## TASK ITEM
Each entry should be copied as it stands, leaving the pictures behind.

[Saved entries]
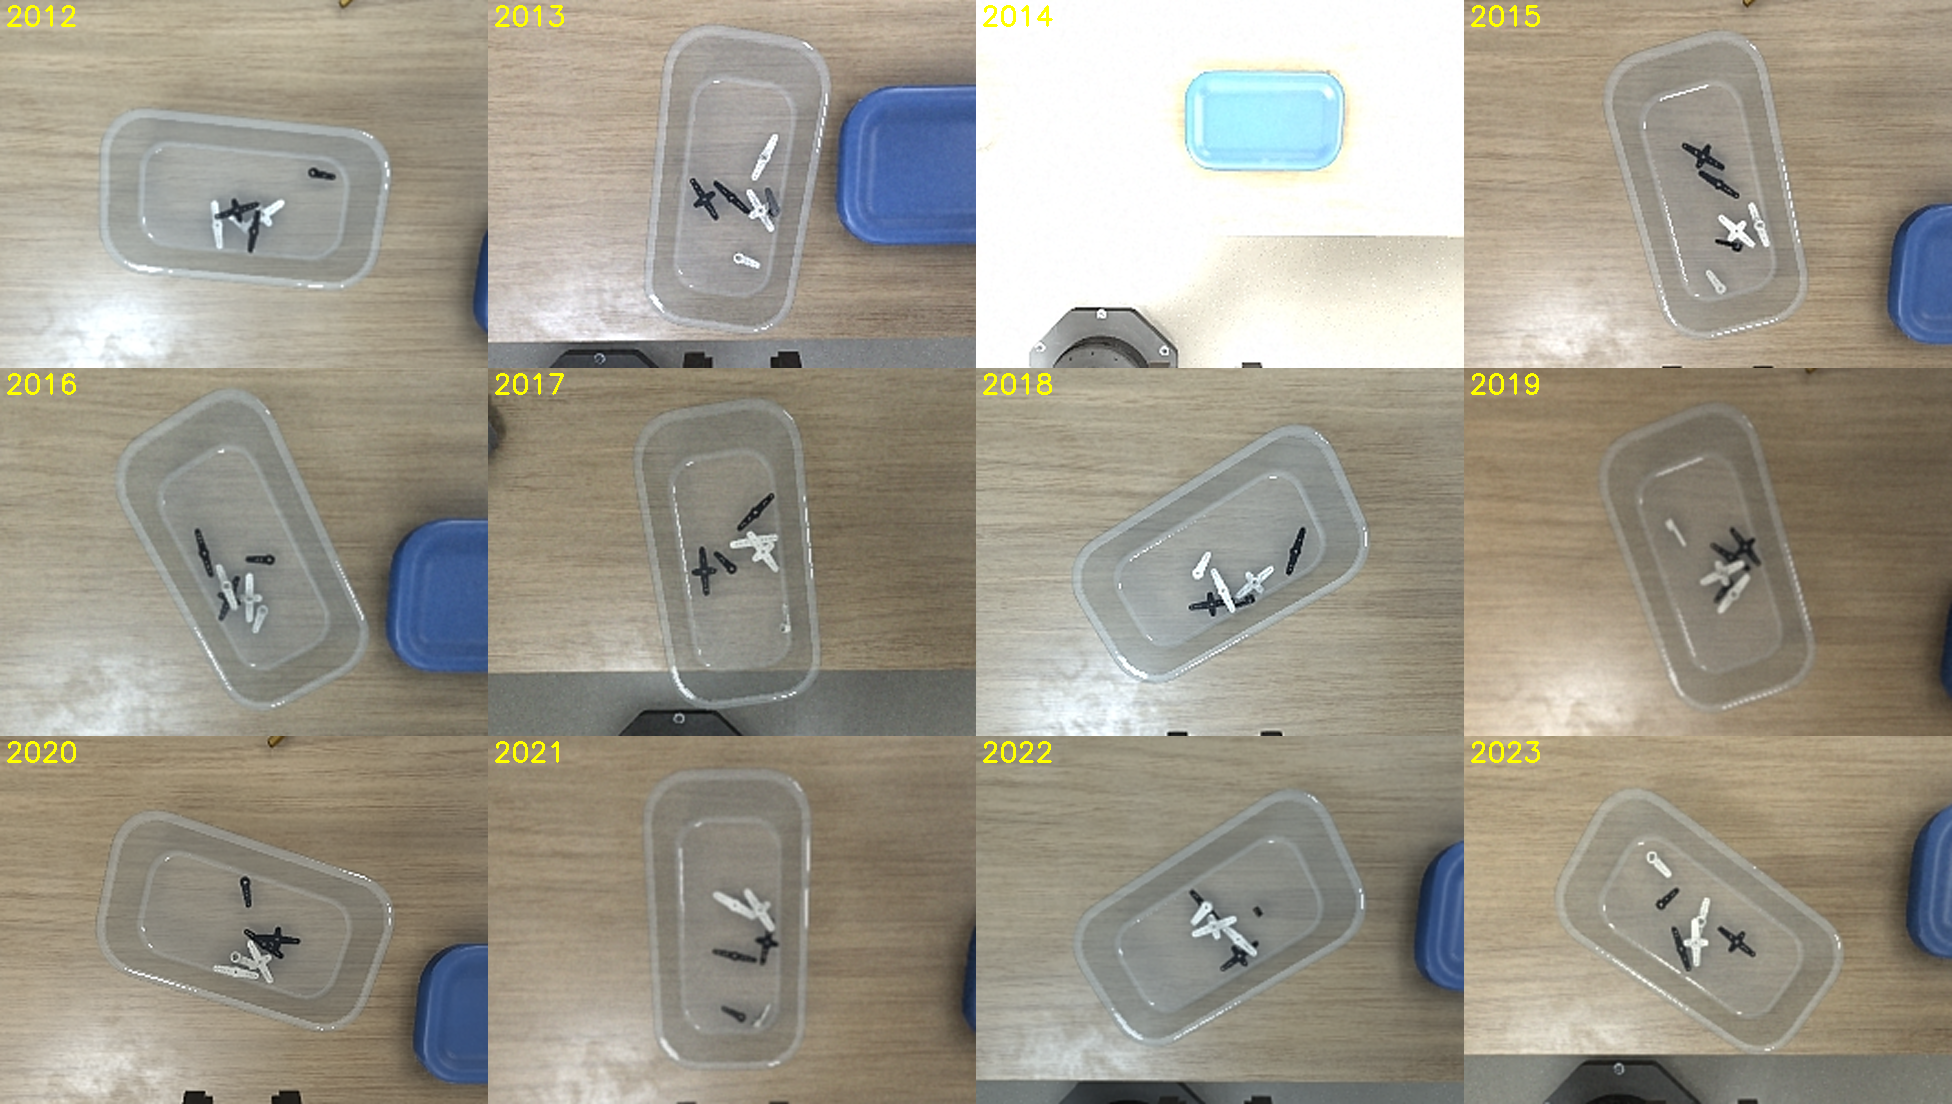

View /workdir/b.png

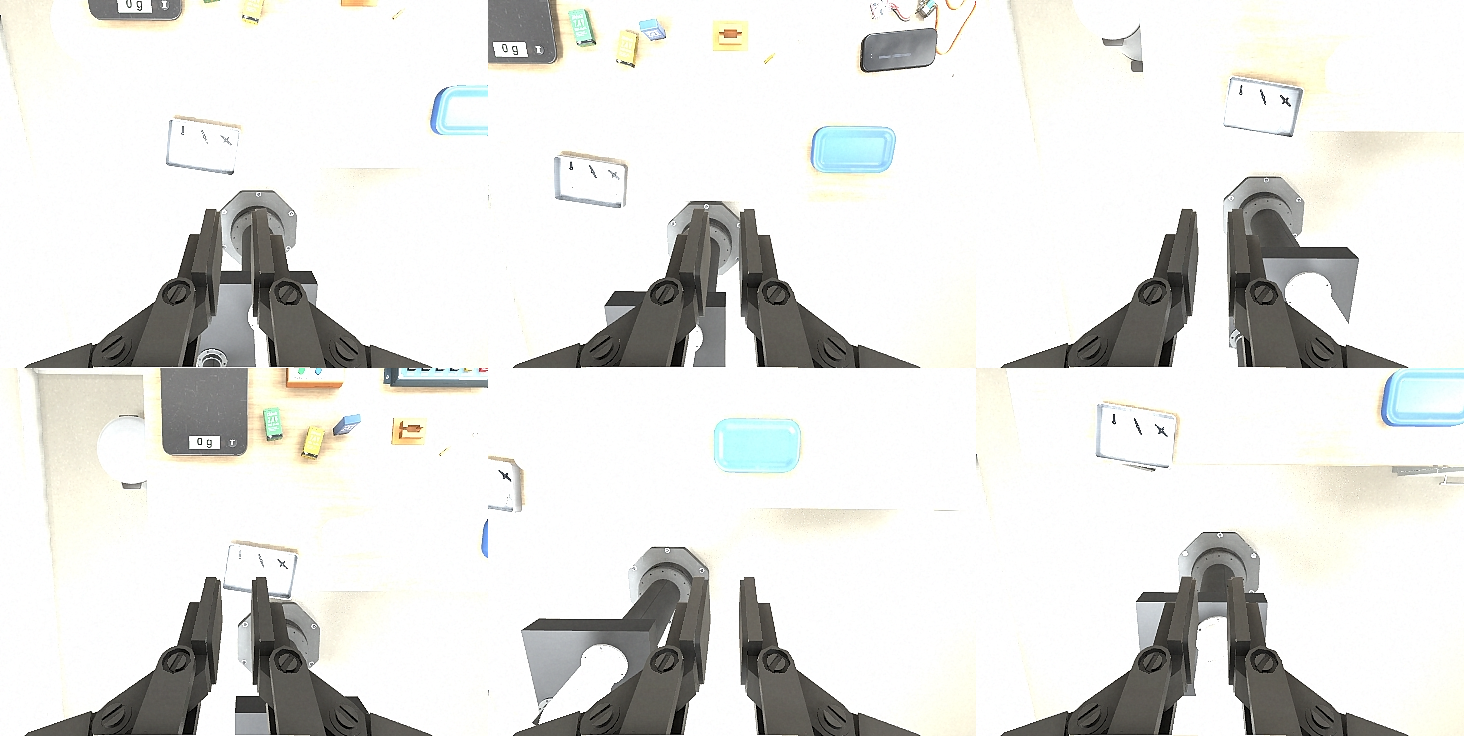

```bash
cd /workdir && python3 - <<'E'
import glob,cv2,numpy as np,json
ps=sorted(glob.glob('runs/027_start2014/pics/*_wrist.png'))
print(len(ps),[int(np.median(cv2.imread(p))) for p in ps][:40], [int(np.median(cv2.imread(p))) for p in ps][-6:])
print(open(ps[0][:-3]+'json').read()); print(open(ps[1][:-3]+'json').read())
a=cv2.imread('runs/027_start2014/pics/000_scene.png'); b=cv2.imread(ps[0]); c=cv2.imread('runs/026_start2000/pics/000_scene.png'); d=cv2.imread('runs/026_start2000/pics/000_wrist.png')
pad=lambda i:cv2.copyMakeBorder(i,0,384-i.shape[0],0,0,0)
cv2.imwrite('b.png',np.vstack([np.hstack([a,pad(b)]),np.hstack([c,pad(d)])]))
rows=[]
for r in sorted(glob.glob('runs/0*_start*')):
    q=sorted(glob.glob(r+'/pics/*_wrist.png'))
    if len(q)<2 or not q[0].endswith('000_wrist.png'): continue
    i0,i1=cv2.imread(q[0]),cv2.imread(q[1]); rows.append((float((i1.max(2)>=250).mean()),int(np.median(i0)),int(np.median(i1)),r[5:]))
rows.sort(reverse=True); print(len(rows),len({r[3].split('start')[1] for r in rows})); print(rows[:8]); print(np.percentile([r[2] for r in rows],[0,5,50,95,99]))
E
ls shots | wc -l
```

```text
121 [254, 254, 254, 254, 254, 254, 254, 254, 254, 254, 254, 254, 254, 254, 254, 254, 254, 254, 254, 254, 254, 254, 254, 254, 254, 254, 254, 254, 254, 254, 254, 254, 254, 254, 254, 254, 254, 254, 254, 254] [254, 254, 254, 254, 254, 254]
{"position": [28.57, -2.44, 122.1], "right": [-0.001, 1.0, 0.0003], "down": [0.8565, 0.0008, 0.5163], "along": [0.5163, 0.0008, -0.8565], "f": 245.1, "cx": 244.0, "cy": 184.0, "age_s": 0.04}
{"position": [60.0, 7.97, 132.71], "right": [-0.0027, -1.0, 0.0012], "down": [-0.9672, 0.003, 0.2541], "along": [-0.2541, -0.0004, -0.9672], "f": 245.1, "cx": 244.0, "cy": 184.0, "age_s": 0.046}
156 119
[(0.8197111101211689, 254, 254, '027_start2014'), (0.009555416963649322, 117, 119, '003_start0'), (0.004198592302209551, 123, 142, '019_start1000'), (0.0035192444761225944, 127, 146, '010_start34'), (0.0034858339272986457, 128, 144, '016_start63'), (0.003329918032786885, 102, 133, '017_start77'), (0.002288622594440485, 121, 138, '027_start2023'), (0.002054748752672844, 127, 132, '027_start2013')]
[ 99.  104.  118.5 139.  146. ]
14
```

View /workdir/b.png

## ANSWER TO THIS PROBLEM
View /workdir/b.png


```bash
cd /workdir && python3 - <<'E'
import glob,cv2,numpy as np,json
ps=sorted(glob.glob('runs/027_start2014/pics/*_wrist.png'))
print(len(ps),[int(np.median(cv2.imread(p))) for p in ps][:40], [int(np.median(cv2.imread(p))) for p in ps][-6:])
print(open(ps[0][:-3]+'json').read()); print(open(ps[1][:-3]+'json').read())
a=cv2.imread('runs/027_start2014/pics/000_scene.png'); b=cv2.imread(ps[0]); c=cv2.imread('runs/026_start2000/pics/000_scene.png'); d=cv2.imread('runs/026_start2000/pics/000_wrist.png')
pad=lambda i:cv2.copyMakeBorder(i,0,384-i.shape[0],0,0,0)
cv2.imwrite('b.png',np.vstack([np.hstack([a,pad(b)]),np.hstack([c,pad(d)])]))
rows=[]
for r in sorted(glob.glob('runs/0*_start*')):
    q=sorted(glob.glob(r+'/pics/*_wrist.png'))
    if len(q)<2 or not q[0].endswith('000_wrist.png'): continue
    i0,i1=cv2.imread(q[0]),cv2.imread(q[1]); rows.append((float((i1.max(2)>=250).mean()),int(np.median(i0)),int(np.median(i1)),r[5:]))
rows.sort(reverse=True); print(len(rows),len({r[3].split('start')[1] for r in rows})); print(rows[:8]); print(np.percentile([r[2] for r in rows],[0,5,50,95,99]))
E
ls shots | wc -l
```

```text
121 [254, 254, 254, 254, 254, 254, 254, 254, 254, 254, 254, 254, 254, 254, 254, 254, 254, 254, 254, 254, 254, 254, 254, 254, 254, 254, 254, 254, 254, 254, 254, 254, 254, 254, 254, 254, 254, 254, 254, 254] [254, 254, 254, 254, 254, 254]
{"position": [28.57, -2.44, 122.1], "right": [-0.001, 1.0, 0.0003], "down": [0.8565, 0.0008, 0.5163], "along": [0.5163, 0.0008, -0.8565], "f": 245.1, "cx": 244.0, "cy": 184.0, "age_s": 0.04}
{"position": [60.0, 7.97, 132.71], "right": [-0.0027, -1.0, 0.0012], "down": [-0.9672, 0.003, 0.2541], "along": [-0.2541, -0.0004, -0.9672], "f": 245.1, "cx": 244.0, "cy": 184.0, "age_s": 0.046}
156 119
[(0.8197111101211689, 254, 254, '027_start2014'), (0.009555416963649322, 117, 119, '003_start0'), (0.004198592302209551, 123, 142, '019_start1000'), (0.0035192444761225944, 127, 146, '010_start34'), (0.0034858339272986457, 128, 144, '016_start63'), (0.003329918032786885, 102, 133, '017_start77'), (0.002288622594440485, 121, 138, '027_start2023'), (0.002054748752672844, 127, 132, '027_start2013')]
[ 99.  104.  118.5 139.  146. ]
14
```

View /workdir/b.png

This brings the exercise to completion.